New terms apply to current employees, except those within two years of retirement.

A second change in benefits applies to new public service employees.

New hires won't receive defined benefit retirement packages. They'll get 401(a)-style defined contributions instead.

Both packages, retiree health and retirement plans, now require employees to pay into the municipal retirement system.

Their participation takes some pressure off the revenue-strapped city budget.

City Manager Peter Dame thanked the employees.

He cited their "understanding financial challenges the city has gone through and continues to face, in terms of what we've historically promised to employees."

Those promises, made years before the real estate bubble burst and caused municipal property tax revenue to plummet, are "simply unaffordable under the system of finance in the state of Michigan for local governments," Dame said.

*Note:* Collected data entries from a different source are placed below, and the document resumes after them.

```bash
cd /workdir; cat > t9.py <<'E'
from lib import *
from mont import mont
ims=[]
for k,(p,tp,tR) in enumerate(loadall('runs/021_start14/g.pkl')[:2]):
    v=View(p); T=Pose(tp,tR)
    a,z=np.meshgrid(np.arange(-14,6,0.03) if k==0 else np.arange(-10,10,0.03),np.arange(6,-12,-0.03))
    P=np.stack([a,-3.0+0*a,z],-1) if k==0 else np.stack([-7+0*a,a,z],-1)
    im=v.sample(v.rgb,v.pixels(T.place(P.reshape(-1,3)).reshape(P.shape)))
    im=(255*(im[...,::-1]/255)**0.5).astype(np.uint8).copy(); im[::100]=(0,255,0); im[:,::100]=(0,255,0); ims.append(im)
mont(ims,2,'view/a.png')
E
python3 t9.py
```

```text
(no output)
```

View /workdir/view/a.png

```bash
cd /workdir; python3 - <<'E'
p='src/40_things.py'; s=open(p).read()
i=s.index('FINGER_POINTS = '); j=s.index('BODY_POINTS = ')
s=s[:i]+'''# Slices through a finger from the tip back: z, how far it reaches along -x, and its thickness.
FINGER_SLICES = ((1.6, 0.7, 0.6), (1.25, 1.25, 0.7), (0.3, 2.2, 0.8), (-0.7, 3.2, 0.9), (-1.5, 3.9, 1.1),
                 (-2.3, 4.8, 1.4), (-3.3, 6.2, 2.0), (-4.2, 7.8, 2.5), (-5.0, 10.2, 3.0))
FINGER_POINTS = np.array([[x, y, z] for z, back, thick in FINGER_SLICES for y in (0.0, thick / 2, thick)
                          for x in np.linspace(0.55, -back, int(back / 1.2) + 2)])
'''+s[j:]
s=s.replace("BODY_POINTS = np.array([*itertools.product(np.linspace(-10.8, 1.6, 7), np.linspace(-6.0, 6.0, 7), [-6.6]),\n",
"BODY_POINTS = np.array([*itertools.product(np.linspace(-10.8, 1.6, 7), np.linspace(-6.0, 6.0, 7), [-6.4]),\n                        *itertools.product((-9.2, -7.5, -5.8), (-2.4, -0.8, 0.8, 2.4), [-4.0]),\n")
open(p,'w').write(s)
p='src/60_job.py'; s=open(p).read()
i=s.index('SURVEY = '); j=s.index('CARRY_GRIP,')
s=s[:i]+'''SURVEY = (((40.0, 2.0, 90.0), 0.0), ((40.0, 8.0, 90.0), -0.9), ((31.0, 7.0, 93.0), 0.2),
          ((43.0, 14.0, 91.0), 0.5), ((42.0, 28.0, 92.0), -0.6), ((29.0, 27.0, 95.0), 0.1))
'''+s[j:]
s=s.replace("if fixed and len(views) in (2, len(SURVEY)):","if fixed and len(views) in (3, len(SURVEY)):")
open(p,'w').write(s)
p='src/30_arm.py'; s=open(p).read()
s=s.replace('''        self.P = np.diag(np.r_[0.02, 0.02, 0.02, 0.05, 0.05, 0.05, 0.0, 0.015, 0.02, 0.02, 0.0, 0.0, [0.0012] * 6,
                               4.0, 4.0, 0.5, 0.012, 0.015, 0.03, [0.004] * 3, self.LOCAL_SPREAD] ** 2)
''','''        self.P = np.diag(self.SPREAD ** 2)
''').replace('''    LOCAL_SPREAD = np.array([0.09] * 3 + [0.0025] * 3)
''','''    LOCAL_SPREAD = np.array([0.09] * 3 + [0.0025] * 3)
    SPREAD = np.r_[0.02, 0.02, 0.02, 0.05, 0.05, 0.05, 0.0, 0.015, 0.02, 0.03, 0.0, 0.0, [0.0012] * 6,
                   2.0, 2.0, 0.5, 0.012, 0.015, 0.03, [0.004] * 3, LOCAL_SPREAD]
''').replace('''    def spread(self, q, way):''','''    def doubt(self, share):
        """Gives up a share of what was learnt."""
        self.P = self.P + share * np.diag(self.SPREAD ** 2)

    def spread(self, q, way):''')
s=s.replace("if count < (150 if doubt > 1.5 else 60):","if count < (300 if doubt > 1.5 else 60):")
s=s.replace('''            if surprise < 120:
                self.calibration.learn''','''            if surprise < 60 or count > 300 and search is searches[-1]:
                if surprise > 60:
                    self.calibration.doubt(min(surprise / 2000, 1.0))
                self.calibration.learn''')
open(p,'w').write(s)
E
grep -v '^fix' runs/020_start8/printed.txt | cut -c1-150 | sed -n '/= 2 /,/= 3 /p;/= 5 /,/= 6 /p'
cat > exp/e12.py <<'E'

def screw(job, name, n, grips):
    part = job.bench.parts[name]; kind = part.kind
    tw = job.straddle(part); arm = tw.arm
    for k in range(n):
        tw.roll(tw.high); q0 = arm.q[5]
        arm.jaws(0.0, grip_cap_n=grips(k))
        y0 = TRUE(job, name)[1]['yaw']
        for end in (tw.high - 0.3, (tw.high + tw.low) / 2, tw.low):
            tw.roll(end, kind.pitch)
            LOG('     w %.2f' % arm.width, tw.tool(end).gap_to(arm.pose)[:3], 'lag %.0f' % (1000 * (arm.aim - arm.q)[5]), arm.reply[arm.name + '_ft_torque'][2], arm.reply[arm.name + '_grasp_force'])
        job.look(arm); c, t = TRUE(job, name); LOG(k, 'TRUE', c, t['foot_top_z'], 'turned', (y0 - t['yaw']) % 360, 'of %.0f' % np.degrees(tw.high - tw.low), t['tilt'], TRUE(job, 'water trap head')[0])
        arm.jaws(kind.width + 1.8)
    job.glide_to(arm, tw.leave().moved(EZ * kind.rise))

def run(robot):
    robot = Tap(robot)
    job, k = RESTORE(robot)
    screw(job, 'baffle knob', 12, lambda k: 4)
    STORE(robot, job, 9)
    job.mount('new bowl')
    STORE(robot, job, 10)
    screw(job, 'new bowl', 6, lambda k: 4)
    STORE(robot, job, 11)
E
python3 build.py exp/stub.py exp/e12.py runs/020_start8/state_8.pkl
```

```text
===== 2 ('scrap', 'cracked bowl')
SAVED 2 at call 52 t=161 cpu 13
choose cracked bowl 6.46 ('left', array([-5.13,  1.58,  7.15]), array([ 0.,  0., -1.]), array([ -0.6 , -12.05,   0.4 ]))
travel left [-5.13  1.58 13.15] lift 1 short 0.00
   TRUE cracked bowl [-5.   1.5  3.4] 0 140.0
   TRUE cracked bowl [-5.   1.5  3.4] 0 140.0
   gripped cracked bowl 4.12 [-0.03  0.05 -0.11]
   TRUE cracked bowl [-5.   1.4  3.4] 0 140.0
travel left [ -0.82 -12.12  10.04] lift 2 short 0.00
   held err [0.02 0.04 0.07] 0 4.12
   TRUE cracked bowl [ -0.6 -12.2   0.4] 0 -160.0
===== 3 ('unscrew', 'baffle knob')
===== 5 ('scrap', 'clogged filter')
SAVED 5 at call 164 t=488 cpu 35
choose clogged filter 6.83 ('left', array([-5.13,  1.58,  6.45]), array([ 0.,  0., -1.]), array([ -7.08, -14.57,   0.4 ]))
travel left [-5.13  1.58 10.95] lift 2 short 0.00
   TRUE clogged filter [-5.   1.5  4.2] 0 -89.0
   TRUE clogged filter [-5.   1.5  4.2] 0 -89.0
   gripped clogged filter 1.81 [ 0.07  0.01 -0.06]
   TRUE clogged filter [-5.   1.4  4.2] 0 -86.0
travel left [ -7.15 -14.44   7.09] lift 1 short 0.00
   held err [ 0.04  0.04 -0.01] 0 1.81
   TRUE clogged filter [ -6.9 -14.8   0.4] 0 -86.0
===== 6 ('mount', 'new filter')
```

Although it is becoming more common for employers to change retirement packages for future hires, the city's new public service heathcare policy breaks ground because it applies to employees currently on the payroll.

"The agreement is a landmark agreement in the city's history," Dame said. "It is important to the financial stability of the city moving forward."

Defined contribution pension plans reduce variables in budget forecasting.

"A defined contribution pension program is a much easier means for the city to manage its future financial demands because we know exactly how much we're going to have to set aside every year," Dame said.


The new health plan replaces defined benefits with health retirement accounts, or HRAs.

"The new HRA will require employees to contribute 2 percent of their salary to the account, while the city will be required to contribute $150 per month," said Kim Kleinow, finance director.

The city also must deposit $1,800 in the account of each employee for each year of employment.

"They'll get $1,800 for every year they've been here," said Councilman John Stempfle.

"We'll prorate it for partial years," Kleinow said. "This program is vested immediately. All the employees in here will be vested at 100 percent."


New retirement terms apply to future hires, not current employees.

New hires receive defined contribution plans.

"New employees will be required to match 5 percent of their wages," Kleinow said. "The city will match that by 5 percent. This program has an eight-year vesting. Once (employees) reach eight years, they'll be entitled to their contributions and the city's."